Leprosy (Hansen’s Disease) is one of the oldest diseases known to humankind, and the first human bacterial pathogen to ever be discovered. Early records with clinical descriptions of the disease, skeletal remains, and genomic studies have allowed scientists to date what is believed to be leprosy as far back as 1500 BC in Egypt, 600 BC in India and 500 BC in China. Later, following Alexander   the   Great’s   exploration   of   India   in   62   BC,   the   disease   then appeared in Greece and Rome, and has since reached every corner of the globe.

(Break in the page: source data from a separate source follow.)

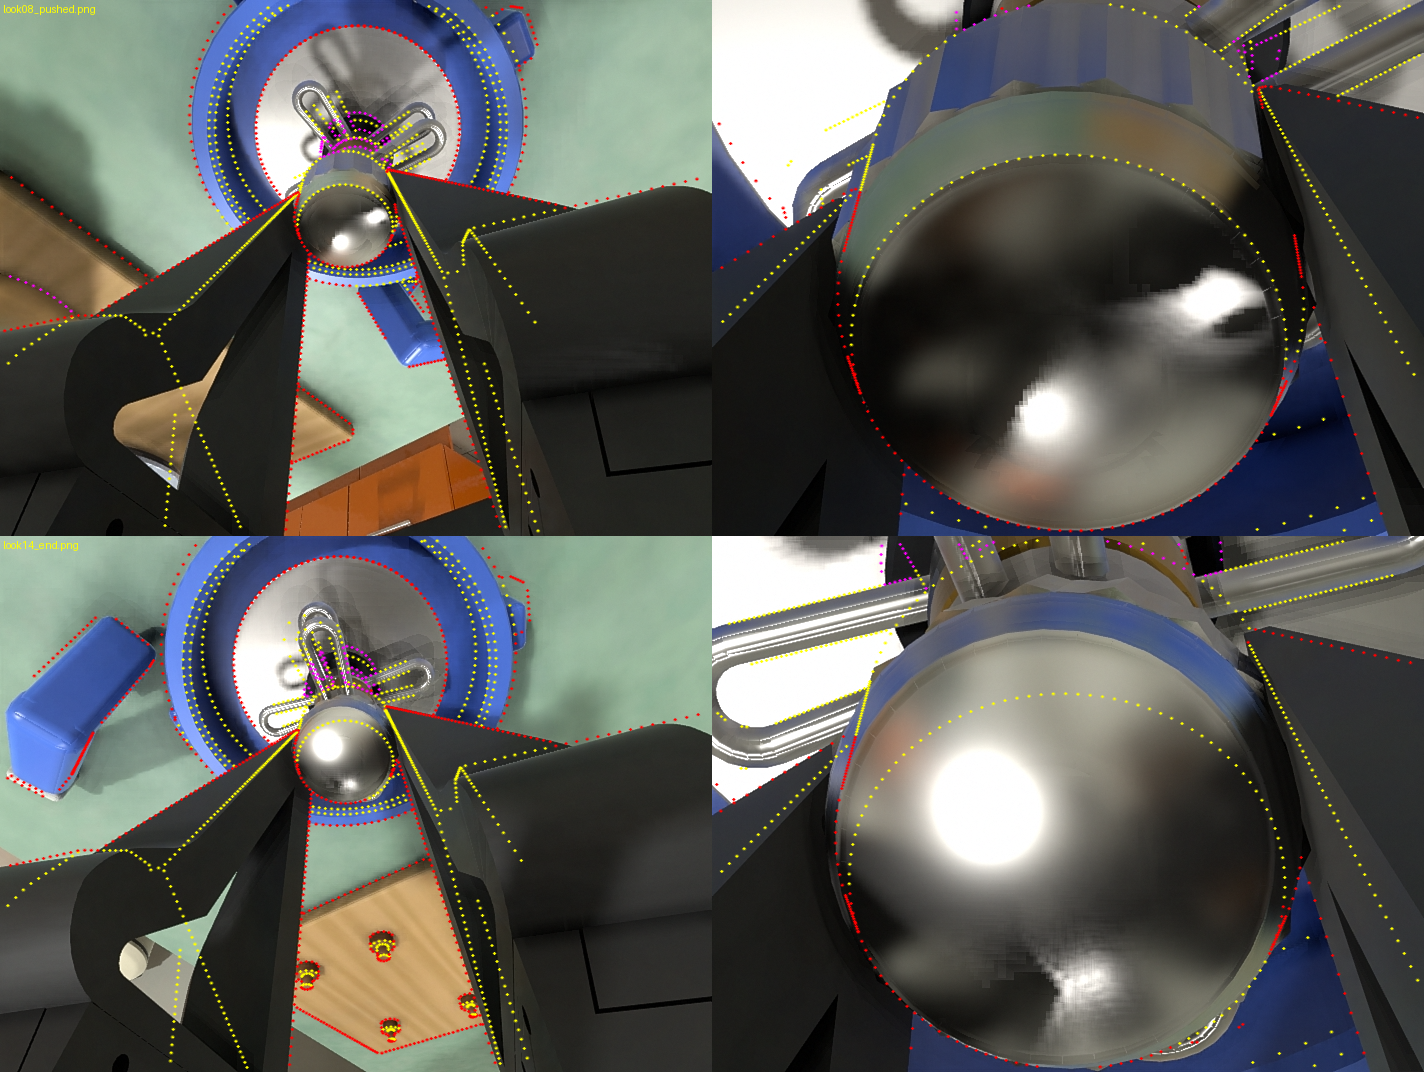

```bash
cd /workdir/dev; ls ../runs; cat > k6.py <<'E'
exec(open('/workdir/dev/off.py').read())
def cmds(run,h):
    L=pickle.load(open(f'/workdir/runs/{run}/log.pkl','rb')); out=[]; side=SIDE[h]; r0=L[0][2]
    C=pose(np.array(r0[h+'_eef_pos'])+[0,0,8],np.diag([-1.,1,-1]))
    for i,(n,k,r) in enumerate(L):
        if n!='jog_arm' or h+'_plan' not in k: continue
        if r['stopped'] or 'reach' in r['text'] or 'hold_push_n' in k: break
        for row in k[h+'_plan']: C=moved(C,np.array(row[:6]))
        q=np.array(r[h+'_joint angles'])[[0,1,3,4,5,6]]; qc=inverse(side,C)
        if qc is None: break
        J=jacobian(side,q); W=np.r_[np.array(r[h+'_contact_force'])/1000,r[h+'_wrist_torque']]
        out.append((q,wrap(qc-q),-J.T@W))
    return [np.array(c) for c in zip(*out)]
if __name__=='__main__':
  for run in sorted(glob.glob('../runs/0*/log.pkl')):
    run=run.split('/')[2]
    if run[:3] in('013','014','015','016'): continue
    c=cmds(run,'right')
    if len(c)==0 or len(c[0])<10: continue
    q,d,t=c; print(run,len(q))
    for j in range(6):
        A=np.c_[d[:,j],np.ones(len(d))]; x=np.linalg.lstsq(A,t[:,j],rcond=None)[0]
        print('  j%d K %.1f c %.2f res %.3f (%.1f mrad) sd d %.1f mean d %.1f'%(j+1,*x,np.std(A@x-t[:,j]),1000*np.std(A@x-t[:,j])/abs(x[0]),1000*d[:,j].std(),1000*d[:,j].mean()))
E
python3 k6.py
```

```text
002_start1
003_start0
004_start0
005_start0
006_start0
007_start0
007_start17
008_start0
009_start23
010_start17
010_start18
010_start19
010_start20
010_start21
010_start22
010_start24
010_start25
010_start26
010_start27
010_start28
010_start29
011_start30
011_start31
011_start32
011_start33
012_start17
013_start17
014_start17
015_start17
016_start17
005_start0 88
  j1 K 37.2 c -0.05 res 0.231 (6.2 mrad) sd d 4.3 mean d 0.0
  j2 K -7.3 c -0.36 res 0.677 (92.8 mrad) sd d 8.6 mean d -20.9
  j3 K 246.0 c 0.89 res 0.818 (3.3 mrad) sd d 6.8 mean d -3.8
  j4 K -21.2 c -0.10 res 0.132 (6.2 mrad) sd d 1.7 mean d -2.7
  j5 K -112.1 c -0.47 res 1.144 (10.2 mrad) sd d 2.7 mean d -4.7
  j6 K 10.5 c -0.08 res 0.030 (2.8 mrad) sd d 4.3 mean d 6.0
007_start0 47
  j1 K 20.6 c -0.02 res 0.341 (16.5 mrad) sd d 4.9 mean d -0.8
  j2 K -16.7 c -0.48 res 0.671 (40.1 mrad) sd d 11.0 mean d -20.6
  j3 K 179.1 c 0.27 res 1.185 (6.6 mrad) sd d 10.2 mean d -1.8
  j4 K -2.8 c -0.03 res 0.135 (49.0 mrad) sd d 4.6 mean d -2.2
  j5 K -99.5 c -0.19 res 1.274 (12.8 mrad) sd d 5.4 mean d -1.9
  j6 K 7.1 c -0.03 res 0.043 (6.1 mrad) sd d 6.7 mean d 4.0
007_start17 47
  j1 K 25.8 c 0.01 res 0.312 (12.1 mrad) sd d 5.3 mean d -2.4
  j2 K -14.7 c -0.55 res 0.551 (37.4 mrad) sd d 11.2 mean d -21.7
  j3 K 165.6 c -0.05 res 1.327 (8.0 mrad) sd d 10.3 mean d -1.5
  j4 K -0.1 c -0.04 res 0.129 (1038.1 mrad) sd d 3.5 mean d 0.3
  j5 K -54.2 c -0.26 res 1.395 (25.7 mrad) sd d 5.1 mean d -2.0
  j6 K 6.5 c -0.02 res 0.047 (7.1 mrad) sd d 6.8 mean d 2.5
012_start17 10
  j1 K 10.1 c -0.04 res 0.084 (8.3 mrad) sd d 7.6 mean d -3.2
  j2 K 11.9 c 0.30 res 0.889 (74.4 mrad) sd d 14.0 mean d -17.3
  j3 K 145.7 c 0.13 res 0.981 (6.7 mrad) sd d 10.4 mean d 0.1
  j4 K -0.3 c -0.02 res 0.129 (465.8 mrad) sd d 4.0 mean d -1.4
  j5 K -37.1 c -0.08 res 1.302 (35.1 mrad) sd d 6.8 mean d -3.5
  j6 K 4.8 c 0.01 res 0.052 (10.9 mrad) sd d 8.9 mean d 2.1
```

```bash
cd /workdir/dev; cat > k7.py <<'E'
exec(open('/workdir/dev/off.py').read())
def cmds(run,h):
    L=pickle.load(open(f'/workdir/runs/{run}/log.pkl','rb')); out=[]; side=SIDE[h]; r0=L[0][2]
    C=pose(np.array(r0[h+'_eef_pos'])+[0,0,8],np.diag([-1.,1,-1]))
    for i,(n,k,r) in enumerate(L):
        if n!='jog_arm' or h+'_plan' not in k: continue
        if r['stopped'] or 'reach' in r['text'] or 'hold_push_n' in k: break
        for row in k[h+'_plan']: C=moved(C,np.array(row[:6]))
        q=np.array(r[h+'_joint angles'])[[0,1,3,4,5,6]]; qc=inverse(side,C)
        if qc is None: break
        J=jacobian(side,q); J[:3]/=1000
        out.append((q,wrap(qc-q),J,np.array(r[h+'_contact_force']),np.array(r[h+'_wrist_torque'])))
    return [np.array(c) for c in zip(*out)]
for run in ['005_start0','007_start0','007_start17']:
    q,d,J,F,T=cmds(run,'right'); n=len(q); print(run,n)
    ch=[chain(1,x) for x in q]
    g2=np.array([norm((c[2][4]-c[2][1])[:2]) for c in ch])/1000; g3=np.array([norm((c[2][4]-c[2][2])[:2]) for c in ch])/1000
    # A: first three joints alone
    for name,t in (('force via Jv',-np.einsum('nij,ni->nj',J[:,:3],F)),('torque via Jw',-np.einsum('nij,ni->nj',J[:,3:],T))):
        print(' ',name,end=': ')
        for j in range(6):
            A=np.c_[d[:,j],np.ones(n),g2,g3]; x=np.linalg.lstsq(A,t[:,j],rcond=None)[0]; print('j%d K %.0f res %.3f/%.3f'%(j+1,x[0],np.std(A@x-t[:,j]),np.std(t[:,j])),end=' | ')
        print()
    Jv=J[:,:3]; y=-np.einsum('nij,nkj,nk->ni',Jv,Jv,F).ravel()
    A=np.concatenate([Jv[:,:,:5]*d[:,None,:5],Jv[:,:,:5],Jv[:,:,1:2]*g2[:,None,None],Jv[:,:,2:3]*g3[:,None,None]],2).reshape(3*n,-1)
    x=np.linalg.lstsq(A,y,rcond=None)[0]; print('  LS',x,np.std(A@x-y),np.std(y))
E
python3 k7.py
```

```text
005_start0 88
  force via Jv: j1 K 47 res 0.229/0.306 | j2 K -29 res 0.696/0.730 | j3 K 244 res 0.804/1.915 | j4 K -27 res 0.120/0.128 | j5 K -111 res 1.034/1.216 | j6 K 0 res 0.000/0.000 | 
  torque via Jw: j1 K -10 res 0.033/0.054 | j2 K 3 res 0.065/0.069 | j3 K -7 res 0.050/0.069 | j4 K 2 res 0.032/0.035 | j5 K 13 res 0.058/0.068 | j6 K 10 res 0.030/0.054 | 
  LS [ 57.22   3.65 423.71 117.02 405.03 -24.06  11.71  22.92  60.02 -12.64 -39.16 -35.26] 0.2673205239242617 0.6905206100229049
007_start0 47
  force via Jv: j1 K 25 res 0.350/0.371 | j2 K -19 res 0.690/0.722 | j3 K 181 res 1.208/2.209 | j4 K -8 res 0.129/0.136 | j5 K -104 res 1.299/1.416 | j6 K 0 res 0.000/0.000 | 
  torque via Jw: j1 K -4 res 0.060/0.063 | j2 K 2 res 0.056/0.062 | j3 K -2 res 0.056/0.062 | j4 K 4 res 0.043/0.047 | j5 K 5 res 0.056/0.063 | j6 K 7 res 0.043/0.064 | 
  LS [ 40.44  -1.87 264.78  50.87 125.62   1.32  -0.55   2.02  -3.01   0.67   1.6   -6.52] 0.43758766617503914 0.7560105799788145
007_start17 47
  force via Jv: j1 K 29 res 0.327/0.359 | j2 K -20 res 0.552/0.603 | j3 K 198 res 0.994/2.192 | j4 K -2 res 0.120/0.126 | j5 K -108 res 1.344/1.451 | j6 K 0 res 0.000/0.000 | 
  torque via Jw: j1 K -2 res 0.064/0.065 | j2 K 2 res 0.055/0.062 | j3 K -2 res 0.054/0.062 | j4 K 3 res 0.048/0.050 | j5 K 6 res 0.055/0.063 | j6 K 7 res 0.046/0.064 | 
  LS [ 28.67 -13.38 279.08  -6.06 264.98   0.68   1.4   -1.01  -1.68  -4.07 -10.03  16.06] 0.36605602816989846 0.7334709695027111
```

Despite its long-recorded history in civilization, the scientific cause of the disease wasn’t discovered until 1873, when Norwegian doctor Henrik Armauer Hansen first discovered the bacteria (Mycobacterium leprae) under a microscope. This slow-growing bacteria attacks peripheral nerves, affecting the skin, nasal mucosa, upper respiratory tract, and eyes, and can result in permanent nerve damage and disability if not properly treated.

As the disease causes severe disfigurement and physical deformities amongst those affected, it has been very stigmatized in societies around the world. Feared to be highly contagious, individuals with leprosy were given special clothing and bells to warn others of their presence. They lost their legal status, were ostracized from their communities, and were sent to separate hospitals and to live in leper colonies away from the rest of society. Leprosy was not a diagnosis; it was a death sentence.

Perhaps   instigating   this   severe   castigation   from   society   is   the   link   that existed between leprosy and religious sin. In Jewish tradition chronic skin disease was linked to ceremonial uncleanliness. Shintoism in Japan uses the same word for   leprosy   and   sin.   China   linked   the   concept   of   personal   guilt   to   the presence  of   repulsive  skin   diseases.   Feng   shui   connected  leprosy  to   the embodiment of evil. In Hindu the disease was a form of divine punishment. In medieval times the church held leper masses in which they declared the diseased officially dead as far as they were concerned.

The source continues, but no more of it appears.